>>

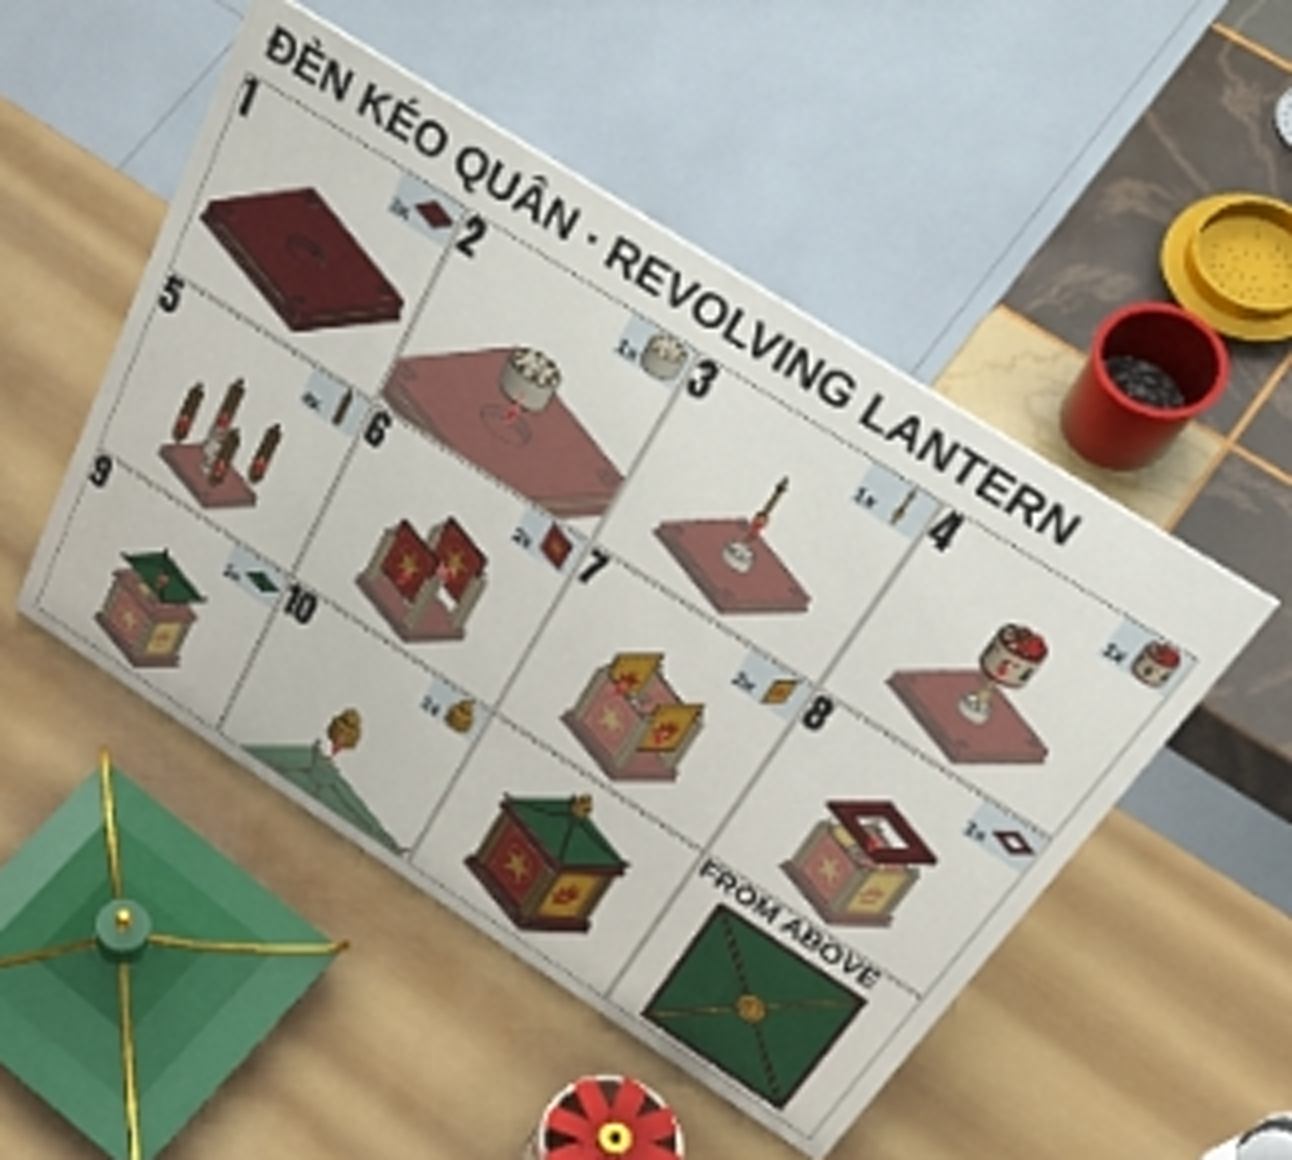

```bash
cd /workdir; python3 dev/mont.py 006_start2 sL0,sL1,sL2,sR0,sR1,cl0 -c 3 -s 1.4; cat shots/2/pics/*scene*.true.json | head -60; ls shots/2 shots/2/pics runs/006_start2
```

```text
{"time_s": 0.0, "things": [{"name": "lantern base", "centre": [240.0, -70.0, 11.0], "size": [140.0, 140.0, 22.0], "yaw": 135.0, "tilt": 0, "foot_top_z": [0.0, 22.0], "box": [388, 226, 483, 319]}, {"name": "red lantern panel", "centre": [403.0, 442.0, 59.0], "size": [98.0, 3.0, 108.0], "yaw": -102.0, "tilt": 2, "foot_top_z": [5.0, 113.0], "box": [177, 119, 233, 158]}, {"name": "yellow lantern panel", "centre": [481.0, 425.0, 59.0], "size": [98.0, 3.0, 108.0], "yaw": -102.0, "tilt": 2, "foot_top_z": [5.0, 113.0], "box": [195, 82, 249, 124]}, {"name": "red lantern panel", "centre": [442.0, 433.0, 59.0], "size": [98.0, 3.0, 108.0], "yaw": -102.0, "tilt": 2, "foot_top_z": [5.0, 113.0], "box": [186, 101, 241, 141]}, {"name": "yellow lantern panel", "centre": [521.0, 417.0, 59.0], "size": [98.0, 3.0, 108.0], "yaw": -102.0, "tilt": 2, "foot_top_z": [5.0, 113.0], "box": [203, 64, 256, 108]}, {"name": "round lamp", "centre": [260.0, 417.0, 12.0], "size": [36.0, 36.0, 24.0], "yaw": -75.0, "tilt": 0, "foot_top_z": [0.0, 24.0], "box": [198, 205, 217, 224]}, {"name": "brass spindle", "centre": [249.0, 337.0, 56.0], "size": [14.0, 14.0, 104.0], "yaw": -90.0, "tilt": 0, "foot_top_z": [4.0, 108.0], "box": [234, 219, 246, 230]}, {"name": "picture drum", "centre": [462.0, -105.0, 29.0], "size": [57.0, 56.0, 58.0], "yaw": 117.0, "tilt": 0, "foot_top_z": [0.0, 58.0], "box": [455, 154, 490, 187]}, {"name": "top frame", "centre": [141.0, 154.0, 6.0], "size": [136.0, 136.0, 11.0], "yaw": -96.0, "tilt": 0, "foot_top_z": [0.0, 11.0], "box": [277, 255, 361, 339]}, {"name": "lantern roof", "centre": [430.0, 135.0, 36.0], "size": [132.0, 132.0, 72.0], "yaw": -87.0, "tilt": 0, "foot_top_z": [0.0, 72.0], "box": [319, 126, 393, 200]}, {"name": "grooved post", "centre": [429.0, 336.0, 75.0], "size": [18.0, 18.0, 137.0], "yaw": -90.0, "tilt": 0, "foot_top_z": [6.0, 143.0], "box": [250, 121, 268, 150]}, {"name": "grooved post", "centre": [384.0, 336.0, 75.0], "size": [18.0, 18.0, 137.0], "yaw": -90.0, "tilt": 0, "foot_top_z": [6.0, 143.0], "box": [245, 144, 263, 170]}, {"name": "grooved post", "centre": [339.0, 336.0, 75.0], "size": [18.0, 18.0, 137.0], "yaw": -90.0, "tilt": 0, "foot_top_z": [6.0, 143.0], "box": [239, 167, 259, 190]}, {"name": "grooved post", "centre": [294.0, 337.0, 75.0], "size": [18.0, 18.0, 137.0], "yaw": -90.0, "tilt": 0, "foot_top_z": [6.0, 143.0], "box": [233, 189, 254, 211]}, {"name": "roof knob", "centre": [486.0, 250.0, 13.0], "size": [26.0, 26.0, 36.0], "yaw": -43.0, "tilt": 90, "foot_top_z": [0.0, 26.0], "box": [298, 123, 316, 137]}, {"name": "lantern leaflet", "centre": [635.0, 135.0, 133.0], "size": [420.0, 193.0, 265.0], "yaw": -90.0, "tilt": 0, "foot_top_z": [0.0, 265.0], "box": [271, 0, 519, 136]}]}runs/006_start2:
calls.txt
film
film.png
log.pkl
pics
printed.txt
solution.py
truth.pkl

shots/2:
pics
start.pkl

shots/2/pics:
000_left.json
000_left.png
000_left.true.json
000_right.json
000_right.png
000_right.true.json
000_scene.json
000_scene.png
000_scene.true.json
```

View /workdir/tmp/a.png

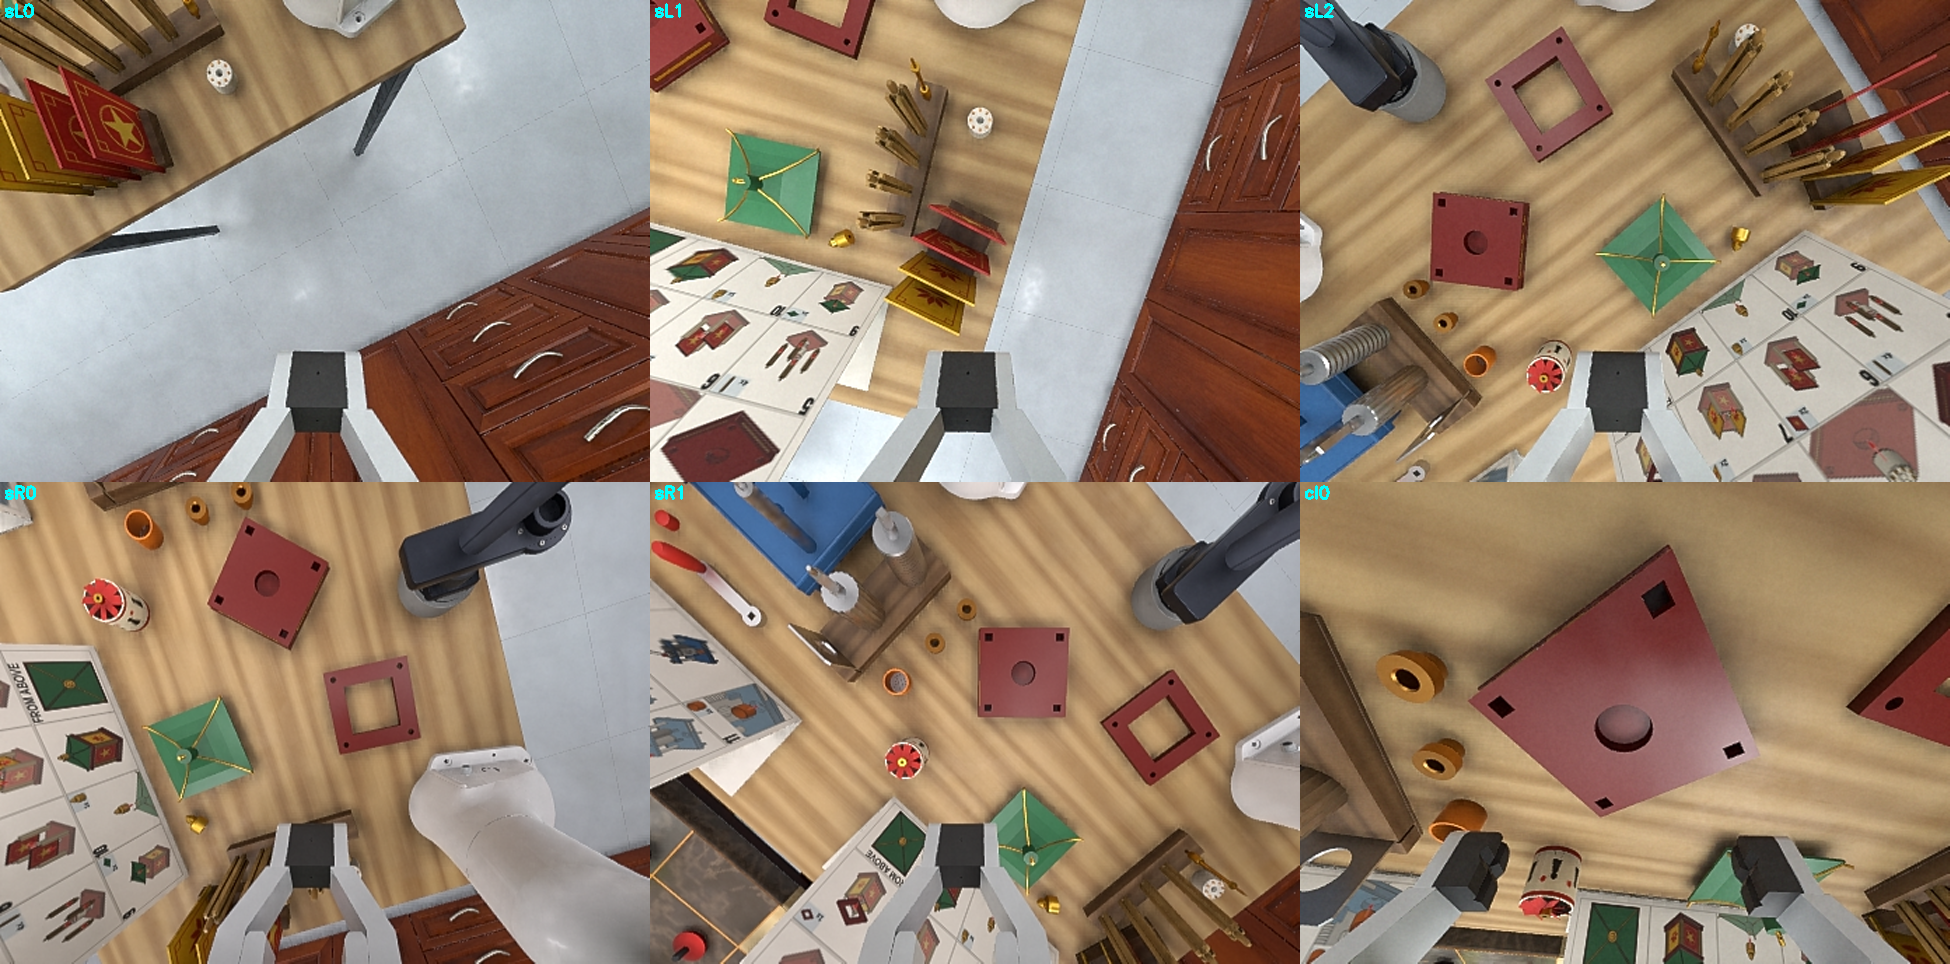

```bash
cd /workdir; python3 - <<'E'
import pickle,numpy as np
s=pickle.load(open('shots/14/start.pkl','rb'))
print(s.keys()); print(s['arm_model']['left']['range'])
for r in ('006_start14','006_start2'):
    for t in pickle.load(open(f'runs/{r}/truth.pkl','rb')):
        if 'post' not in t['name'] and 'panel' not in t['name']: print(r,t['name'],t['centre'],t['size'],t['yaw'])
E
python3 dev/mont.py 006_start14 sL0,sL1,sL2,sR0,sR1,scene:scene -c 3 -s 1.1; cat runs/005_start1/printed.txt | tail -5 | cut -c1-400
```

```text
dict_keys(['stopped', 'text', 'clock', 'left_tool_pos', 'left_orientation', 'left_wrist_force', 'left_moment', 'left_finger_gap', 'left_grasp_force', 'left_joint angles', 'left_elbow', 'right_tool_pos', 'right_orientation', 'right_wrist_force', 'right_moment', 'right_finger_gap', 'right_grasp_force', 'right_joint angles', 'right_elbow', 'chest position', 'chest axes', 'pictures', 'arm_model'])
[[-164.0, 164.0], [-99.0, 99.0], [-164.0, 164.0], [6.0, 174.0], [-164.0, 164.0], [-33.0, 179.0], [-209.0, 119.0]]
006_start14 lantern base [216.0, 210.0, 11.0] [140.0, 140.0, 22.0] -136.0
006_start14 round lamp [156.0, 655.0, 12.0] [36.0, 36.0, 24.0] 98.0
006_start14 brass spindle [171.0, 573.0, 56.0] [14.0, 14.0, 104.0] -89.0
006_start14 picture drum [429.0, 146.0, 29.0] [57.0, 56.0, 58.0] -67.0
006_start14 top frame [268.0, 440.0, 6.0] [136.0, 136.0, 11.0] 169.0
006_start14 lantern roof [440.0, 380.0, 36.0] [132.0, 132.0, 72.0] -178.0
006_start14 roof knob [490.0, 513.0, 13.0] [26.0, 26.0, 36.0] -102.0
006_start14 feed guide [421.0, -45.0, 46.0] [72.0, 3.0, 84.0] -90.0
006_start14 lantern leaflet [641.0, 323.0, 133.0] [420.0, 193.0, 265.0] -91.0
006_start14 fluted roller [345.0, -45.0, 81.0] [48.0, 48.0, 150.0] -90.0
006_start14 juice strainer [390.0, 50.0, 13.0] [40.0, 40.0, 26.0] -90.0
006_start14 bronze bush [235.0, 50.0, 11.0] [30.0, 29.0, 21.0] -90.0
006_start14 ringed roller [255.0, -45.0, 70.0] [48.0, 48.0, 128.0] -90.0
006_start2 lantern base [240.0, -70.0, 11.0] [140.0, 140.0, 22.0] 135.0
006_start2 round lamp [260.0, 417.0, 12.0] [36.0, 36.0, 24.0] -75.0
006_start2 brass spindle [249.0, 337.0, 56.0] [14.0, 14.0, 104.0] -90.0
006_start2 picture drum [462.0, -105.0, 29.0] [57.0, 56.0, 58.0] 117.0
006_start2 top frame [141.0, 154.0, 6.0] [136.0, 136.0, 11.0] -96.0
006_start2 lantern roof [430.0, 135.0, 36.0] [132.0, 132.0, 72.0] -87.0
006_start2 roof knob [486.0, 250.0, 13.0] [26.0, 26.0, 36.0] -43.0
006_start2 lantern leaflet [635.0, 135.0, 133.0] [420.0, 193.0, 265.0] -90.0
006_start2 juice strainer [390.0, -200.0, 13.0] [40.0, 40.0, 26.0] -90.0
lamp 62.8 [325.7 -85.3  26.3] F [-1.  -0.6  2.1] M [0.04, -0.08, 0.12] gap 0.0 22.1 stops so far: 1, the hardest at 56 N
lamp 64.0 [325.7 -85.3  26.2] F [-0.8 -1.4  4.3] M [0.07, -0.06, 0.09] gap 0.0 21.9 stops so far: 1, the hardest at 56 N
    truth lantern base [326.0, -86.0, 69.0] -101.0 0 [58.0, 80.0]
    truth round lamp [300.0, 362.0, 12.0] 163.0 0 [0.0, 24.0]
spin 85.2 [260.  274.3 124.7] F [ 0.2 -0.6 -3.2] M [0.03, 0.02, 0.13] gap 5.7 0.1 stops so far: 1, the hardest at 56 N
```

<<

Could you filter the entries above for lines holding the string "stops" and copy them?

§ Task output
lamp 62.8 [325.7 -85.3  26.3] F [-1.  -0.6  2.1] M [0.04, -0.08, 0.12] gap 0.0 22.1 stops so far: 1, the hardest at 56 N
lamp 64.0 [325.7 -85.3  26.2] F [-0.8 -1.4  4.3] M [0.07, -0.06, 0.09] gap 0.0 21.9 stops so far: 1, the hardest at 56 N
spin 85.2 [260.  274.3 124.7] F [ 0.2 -0.6 -3.2] M [0.03, 0.02, 0.13] gap 5.7 0.1 stops so far: 1, the hardest at 56 N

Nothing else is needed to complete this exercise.